Героями мы не были, соитие продлилось недолго – мы слишком сильно хотели друг друга и кончили одновременно. А затем – только мое прерывистое дыхание ей в ухо, объятия Кракена, сжимающие тело женщины, которая разрушила все мои схемы менее чем за две недели и с которой у меня только что был потрясающий секс в старом и темном подъезде.
– Кажется, траха с такими видами у меня еще не было – прошептала Альба с полуулыбкой. И сжалась в моих объятиях, словно умоляя обнять ее еще крепче.
– У меня виды были получше: помимо площади, я любовался еще и твоей спиной, – улыбнулся я, положив голову ей на плечо.
– Светает. – Она кивнула на окно, как будто это не было очевидно.
– Время зари.
– Ты не пригласишь меня к себе?
Все, конец чарам.
– Если ты настаиваешь, я тебе уступлю, но я бы предпочел, чтобы ты этого не делала, – ответил я немного раздраженно, ослабляя объятия. Зачем лгать?

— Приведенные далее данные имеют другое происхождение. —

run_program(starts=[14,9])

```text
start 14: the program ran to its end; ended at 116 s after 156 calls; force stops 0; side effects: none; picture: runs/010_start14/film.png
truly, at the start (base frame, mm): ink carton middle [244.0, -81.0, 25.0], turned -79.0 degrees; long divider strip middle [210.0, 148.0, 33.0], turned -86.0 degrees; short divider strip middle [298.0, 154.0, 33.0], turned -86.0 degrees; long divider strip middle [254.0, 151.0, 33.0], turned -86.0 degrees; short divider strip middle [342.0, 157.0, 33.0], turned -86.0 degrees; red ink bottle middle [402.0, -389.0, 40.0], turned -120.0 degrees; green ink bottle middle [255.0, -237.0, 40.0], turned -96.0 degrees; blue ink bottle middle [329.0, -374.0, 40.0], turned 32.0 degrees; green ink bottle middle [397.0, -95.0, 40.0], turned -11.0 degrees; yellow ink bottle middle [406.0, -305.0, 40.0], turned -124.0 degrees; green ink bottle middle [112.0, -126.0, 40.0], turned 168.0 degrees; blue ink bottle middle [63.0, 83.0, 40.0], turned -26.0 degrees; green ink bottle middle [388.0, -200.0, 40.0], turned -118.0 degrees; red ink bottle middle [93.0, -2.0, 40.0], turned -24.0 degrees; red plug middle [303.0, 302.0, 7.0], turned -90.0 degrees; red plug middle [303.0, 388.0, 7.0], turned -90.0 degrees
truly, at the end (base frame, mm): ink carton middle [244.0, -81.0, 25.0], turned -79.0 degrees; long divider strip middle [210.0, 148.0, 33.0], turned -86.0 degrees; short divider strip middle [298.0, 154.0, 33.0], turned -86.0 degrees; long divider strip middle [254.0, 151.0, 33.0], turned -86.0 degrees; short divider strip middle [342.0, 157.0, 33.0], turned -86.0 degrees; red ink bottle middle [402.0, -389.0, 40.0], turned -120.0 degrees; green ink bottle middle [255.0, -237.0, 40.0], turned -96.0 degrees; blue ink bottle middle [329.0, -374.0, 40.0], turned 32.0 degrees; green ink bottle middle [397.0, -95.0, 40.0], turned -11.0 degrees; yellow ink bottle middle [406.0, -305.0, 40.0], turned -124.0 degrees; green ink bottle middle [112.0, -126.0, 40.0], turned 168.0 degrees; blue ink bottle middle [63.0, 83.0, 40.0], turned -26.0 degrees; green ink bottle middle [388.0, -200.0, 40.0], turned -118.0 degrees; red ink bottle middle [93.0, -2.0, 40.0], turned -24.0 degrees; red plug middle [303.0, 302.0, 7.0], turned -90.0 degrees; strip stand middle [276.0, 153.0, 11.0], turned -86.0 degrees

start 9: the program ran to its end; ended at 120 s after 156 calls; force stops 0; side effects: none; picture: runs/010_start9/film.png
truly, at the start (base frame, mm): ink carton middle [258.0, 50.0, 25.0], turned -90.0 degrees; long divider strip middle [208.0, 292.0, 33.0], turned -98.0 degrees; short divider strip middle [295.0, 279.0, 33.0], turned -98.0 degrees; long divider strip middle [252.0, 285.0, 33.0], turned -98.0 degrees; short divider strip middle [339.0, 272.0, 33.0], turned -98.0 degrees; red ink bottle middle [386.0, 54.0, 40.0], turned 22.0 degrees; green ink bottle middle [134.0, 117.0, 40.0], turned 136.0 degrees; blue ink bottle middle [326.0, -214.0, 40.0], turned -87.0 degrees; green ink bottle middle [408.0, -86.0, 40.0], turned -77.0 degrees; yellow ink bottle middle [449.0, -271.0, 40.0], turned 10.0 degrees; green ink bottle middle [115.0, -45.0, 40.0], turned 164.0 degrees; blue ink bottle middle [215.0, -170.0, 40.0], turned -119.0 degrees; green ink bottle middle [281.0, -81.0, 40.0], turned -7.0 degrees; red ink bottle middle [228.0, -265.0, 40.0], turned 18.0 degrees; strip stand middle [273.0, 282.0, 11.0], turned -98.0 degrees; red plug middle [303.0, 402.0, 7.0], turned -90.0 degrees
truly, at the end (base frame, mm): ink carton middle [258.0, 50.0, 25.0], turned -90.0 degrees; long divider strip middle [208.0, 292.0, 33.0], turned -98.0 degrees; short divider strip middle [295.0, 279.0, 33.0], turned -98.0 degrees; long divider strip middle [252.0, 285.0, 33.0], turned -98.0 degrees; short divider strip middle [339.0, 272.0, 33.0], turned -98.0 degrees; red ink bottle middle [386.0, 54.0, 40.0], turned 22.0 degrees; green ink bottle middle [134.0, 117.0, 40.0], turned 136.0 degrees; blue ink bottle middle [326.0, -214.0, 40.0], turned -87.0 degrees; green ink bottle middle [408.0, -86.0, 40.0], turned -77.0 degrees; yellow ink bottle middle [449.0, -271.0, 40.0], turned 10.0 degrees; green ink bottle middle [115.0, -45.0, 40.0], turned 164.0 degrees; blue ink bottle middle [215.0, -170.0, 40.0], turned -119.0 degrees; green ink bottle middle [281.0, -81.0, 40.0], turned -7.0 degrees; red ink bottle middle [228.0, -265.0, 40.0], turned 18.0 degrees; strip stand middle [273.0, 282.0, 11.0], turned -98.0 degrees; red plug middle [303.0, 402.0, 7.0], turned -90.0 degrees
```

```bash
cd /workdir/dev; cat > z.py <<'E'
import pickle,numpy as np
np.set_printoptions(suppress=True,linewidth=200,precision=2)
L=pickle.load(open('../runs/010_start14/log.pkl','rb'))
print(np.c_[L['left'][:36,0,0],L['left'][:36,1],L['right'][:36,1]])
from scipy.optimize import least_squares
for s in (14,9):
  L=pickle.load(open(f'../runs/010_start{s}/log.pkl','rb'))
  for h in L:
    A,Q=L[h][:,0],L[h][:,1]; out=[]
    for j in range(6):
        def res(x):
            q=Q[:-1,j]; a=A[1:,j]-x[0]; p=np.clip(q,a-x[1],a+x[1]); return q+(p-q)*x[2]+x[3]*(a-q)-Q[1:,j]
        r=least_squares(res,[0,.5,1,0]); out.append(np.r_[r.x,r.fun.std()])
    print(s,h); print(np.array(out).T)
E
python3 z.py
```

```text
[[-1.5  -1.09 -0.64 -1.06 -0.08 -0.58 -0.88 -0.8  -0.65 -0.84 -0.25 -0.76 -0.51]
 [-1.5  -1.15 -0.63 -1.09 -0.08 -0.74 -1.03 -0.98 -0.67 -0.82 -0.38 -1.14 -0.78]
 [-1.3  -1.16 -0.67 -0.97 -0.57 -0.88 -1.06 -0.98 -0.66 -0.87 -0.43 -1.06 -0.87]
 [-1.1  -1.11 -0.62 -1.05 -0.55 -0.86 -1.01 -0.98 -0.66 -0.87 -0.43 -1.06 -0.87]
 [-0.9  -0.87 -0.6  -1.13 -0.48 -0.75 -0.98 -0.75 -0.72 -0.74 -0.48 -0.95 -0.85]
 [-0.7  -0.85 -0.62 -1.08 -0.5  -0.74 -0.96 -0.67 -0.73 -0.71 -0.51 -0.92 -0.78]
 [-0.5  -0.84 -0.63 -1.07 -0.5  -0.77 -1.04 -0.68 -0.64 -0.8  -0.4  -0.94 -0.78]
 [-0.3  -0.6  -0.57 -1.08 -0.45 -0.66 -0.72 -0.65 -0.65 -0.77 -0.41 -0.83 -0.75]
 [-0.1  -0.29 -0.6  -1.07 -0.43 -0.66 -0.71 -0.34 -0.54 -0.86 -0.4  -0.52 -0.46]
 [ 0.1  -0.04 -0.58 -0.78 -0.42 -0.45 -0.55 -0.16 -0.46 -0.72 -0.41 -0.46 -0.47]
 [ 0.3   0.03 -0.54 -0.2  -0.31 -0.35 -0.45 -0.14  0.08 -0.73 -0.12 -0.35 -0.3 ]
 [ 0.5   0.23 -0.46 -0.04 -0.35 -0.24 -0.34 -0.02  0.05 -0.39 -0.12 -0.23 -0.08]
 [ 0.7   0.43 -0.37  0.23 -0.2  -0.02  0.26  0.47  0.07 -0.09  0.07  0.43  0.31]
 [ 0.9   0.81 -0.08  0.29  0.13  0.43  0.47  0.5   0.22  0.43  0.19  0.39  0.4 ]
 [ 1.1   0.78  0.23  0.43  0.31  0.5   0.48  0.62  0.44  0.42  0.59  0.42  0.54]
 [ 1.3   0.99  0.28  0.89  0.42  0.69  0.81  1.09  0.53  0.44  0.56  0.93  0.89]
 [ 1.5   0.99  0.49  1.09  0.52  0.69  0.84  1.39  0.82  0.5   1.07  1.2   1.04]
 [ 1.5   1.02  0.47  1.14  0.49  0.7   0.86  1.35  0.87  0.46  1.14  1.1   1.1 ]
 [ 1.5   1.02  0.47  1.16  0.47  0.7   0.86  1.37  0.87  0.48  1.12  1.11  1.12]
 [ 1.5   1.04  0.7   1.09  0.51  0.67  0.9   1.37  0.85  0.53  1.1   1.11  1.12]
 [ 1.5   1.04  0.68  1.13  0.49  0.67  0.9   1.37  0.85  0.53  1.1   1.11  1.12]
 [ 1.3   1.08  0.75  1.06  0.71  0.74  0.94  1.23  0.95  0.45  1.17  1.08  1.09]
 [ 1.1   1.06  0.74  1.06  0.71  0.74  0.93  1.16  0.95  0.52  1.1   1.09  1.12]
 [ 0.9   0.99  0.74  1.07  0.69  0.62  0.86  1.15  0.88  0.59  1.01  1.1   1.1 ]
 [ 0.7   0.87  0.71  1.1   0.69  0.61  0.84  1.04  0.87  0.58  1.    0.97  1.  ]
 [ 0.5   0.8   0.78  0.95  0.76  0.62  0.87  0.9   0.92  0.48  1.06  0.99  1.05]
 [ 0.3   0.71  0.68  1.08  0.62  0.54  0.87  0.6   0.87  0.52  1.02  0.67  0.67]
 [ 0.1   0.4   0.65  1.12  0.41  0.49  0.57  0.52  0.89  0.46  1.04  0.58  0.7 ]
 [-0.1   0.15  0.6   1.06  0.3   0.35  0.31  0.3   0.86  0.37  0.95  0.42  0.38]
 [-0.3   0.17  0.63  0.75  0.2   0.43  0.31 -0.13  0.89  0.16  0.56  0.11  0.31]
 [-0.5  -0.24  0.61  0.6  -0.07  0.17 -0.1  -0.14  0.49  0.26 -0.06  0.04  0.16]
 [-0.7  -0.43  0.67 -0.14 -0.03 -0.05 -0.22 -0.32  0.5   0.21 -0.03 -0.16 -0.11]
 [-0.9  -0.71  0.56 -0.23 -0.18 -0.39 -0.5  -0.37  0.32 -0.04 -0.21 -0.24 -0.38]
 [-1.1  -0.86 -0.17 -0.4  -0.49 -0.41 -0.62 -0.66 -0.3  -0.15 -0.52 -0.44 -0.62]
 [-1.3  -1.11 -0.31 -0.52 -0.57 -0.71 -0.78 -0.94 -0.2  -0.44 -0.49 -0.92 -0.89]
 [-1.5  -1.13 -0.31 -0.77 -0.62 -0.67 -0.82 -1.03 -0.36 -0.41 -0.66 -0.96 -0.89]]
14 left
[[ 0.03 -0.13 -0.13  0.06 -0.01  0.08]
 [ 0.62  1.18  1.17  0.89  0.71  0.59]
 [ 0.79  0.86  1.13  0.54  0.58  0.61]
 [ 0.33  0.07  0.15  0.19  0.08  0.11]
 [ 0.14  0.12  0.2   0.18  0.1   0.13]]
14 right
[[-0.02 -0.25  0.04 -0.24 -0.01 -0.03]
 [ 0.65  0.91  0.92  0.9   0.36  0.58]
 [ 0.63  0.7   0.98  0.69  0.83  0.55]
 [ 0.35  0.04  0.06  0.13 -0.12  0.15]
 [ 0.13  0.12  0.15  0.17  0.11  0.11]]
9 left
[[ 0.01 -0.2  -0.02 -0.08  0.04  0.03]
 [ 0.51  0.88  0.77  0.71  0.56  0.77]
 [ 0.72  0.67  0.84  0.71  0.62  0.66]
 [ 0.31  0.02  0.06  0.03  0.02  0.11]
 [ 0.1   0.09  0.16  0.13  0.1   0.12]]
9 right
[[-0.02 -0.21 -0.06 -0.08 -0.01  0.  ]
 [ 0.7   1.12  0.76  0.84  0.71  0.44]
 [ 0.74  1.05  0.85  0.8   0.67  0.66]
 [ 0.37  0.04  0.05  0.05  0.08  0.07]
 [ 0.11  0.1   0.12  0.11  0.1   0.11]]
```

– Хорошо, – сказала она равнодушно, словно ответ был ей не важен. Поправила штаны, спортивный лифчик, майку и толстовку. Меня она словно не замечала.
Не обернувшись, накинула капюшон и вышла на улицы утренней Витории. Чуть пригнула голову и побежала, как настоящий бегун, который не отказывается от своих привычек даже во время праздников.
Она захлопнула дверь у меня перед носом, и шум отдавался долгим эхом, а я смотрел в пустоту, стоя в темном подъезде в спущенных до колен штанах.
«Ты идиот, Унаи», – сказал я себе.
Поднялся по лестнице до третьего этажа, открыл дверь и осмотрелся. Как мог я приглашать ее к себе? Разве можно показывать кому-то, как выглядит моя жизнь на самом – деле?
«А как она выглядит, Унаи?» – спросил я себя впервые за долгое время.
Только сейчас я понял, как сильно вымотался.
И что прежнюю страницу так и не перевернул.
Повсюду фотографии Паулы, заключенные в рамки. Фотографии Паулы в коридоре, на подставке для телевизора, на столике справа от кровати… Я уселся на матрас и взял одну из них. Снимок УЗИ моих детей. Изображение цвета сепии, на котором можно было различить нос, точно такой, как у меня, губы такие же, как у Паулы, ручки, которые должны были после родов схватить меня за палец…
Я чувствовал себя ужасно: грязный, потный, пахнущий быстрым трахом и нашими общими соками. Залез в душ и только сейчас это понял. Прошлое никуда не делось, Герман был прав. Я себя обманывал. Вышел из душевой кабины мокрый, в ошметках пены, даже не вспомнив о полотенце; вернулся в гостиную и впервые увидел свой дом чужими глазами: это было святилище. Святилище, посвященное Пауле и моим детям.
В ужасе я повалился на диван, намочив обивку. Впервые взглянул на свою квартиру, где, как мне казалось, успешно выздоровел, опытным глазом профессионального психолога.